THE KING HAS SIGNED THE CONSTITUTION INTO LAW THIS morning. France is to be a constitutional monarchy, with an assembly that will share power with the king. A hundred years from now, perhaps even five hundred, this will be a day remembered by the people of France, possibly by people across the world. The rejoicing in the streets has already begun. Henri and Jacques are to launch a balloon over the Champ-de-Mars announcing an end to the Revolution.

At sunset, we ride to the Champ-de-Mars, where people are already filling the stands. Two months ago, this was the scene of a massacre. A group of angry citizens, gathered to sign a petition to overthrow the king, became unruly. Lafayette appeared with his National Guard, and when the petitioners began throwing stones at the soldiers, shots were fired. Thirty men were killed, and Marat’s L’Ami du Peuple called it the Champ-de-Mars Massacre. The papers turned against Lafayette. And when it emerged that the queen had slipped past him on the night the royal family escaped, men like Robespierre started to speak openly against him.

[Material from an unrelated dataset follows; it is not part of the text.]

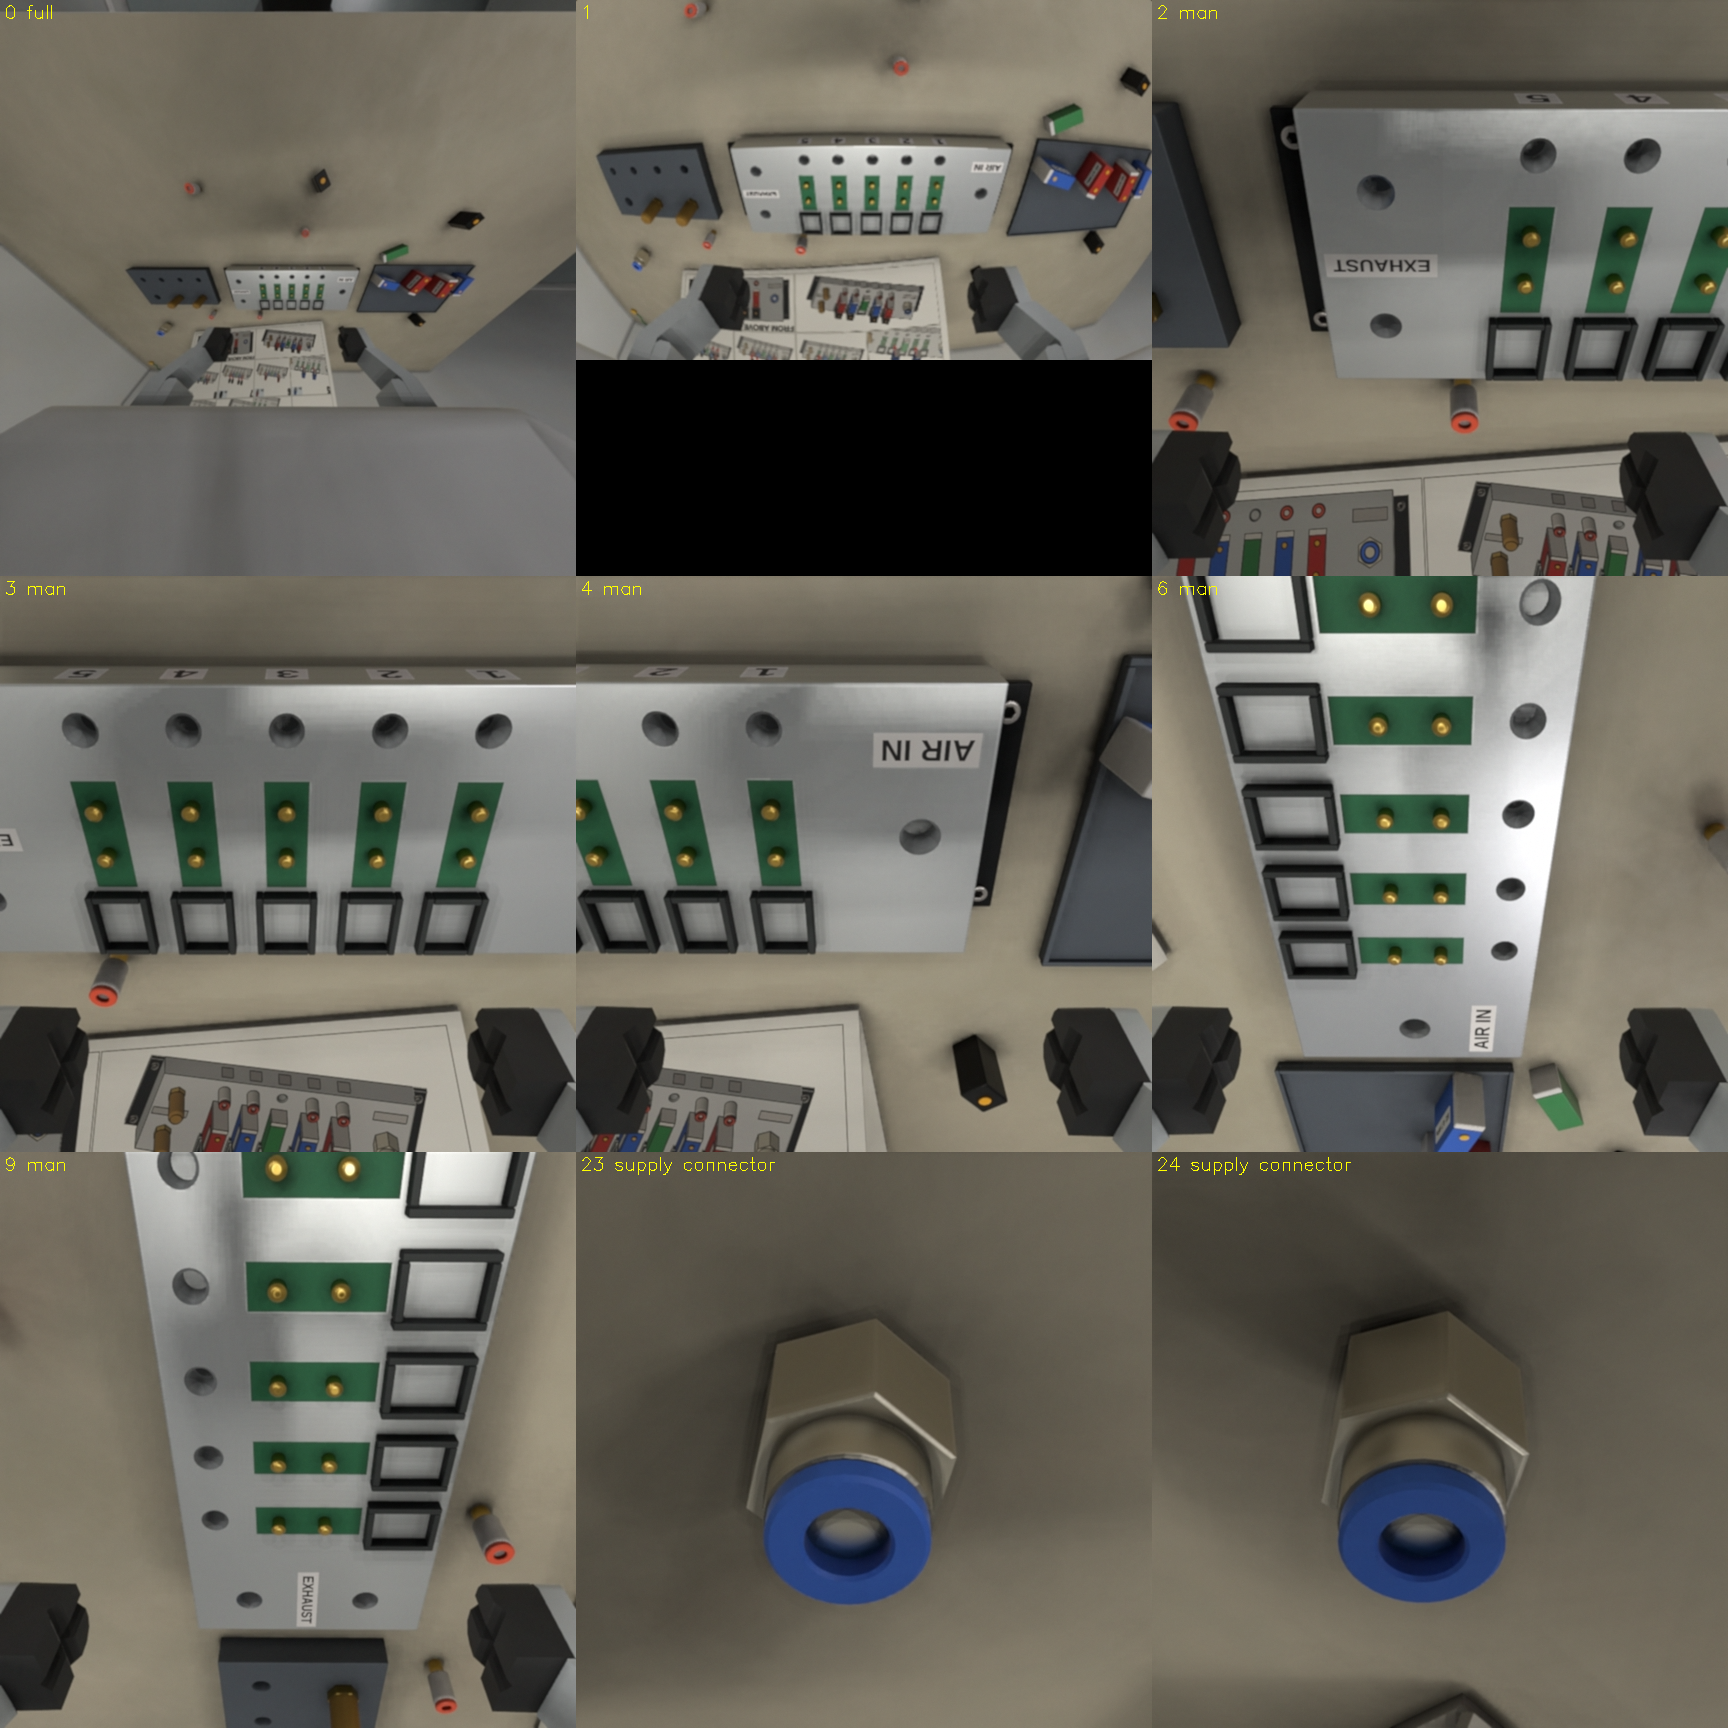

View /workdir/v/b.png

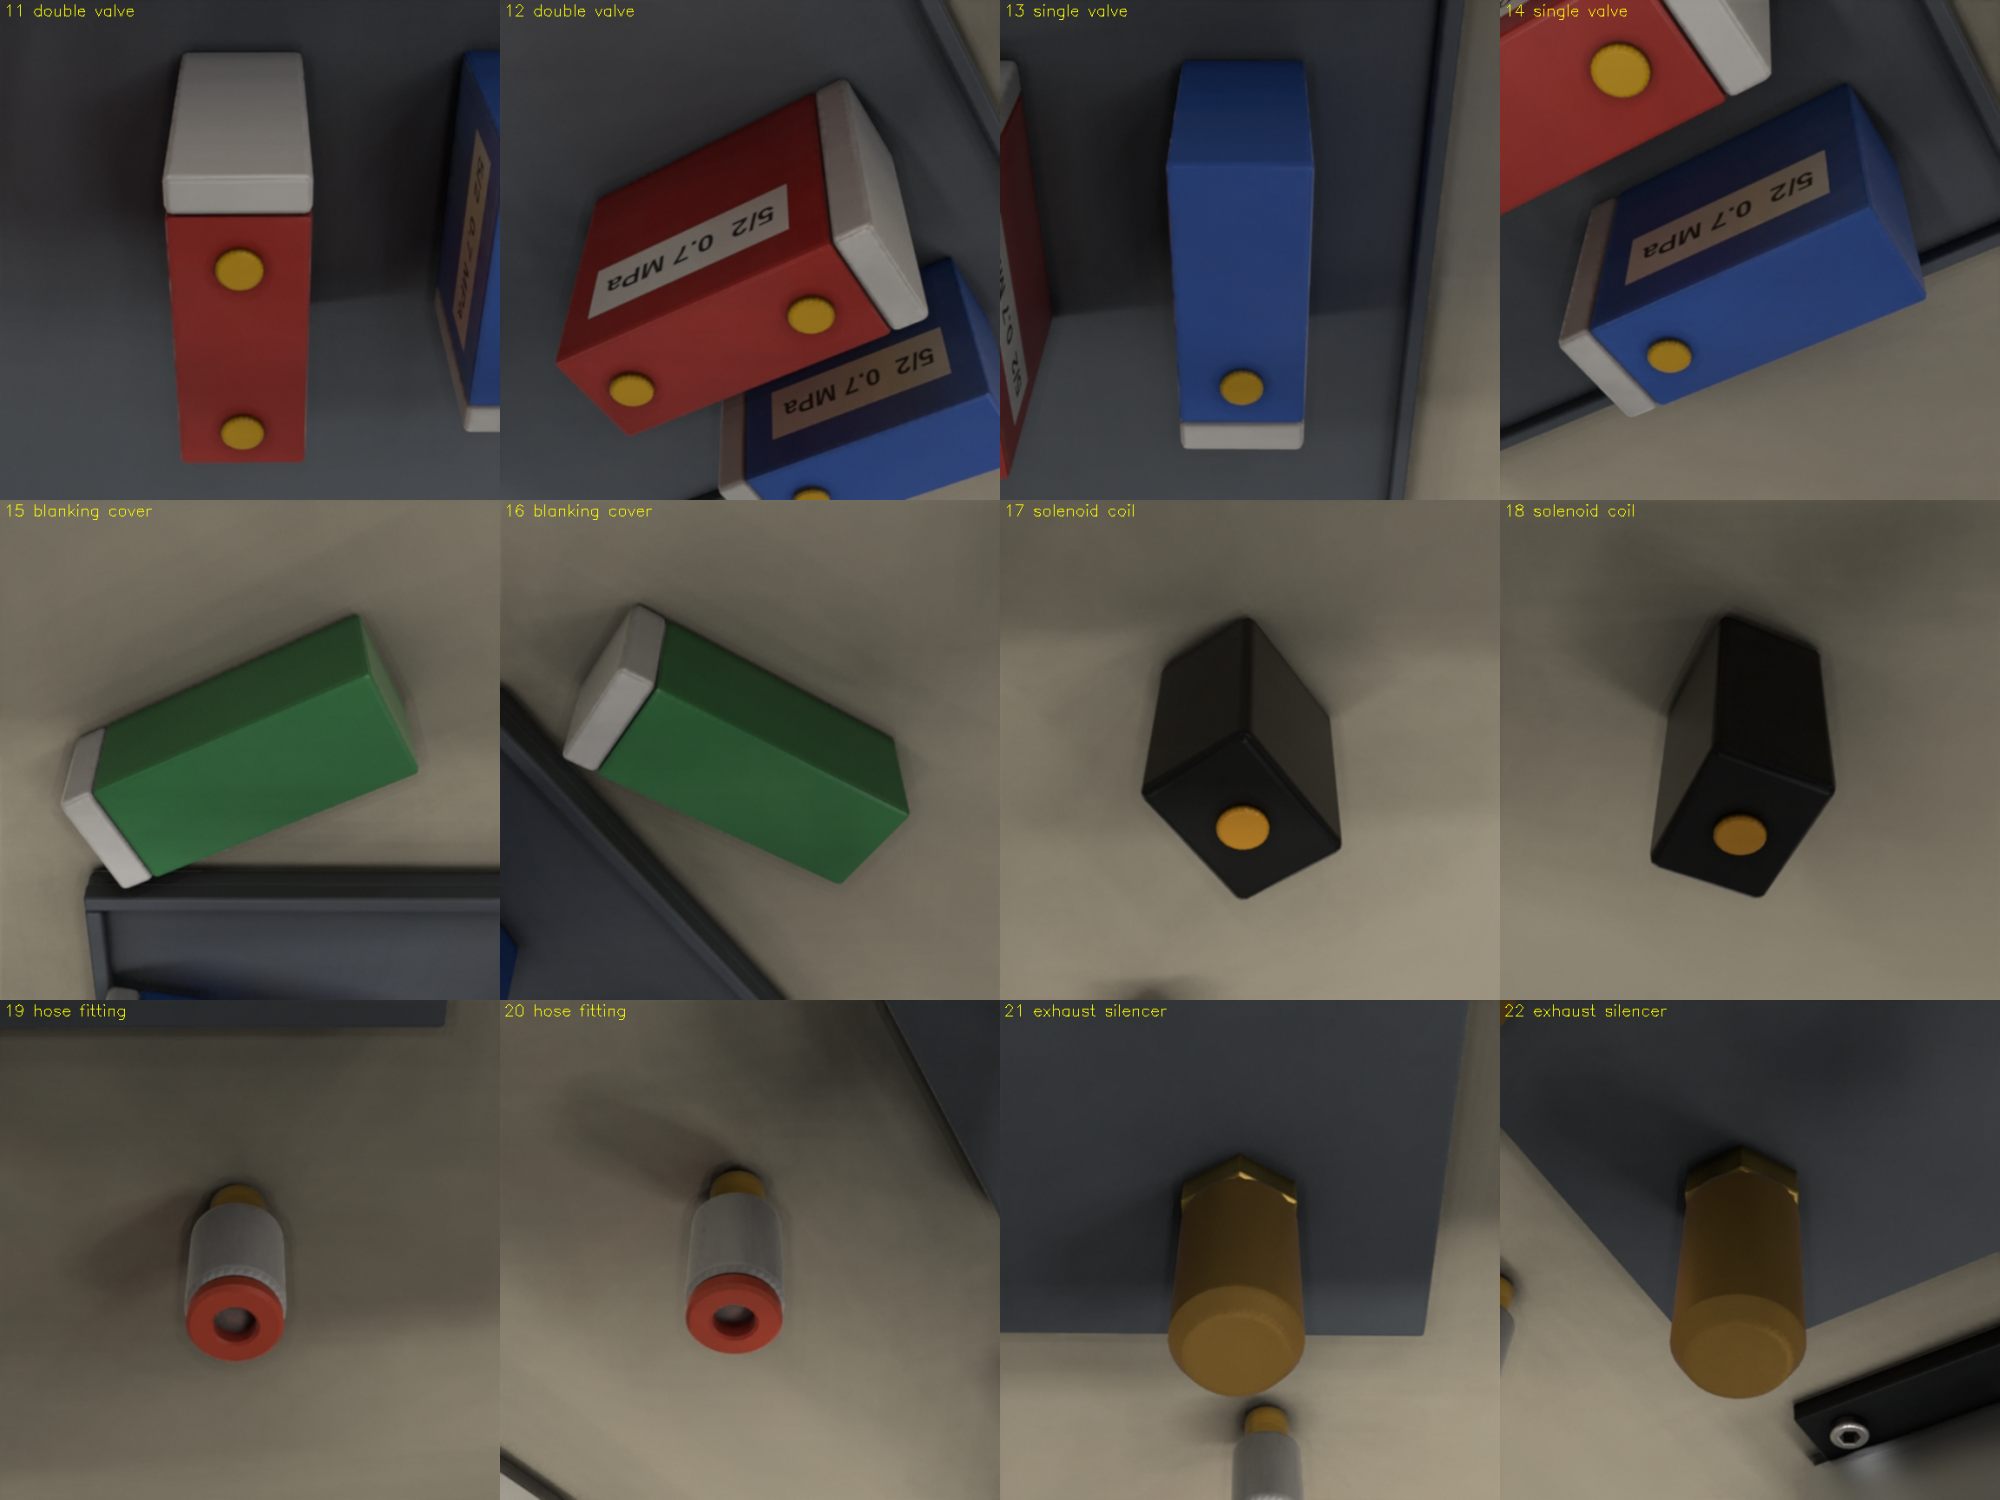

But today, the crowds are joyful. Jacques has brought the wicker basket and the balloon, and both have been arranged in the grassy center of the stadium so that thousands of people can watch it take flight. Henri asks if my mother and I would like to hang tricolor ribbons from the gondola, and while we’re helping, a woman comes up to Henri and asks, “Are you one of the Charles brothers?”

“I am,” he says.

She claps her hands. “Then this must be the Charlière!” She looks up at the giant gold balloon—a color chosen in my honor—then back at Henri. “I am a great admirer of men of science.”

Henri grins. “Are you?”

“Oh yes.” She is dressed in a revealing chemise gown with a fetching bonnet of blue and white.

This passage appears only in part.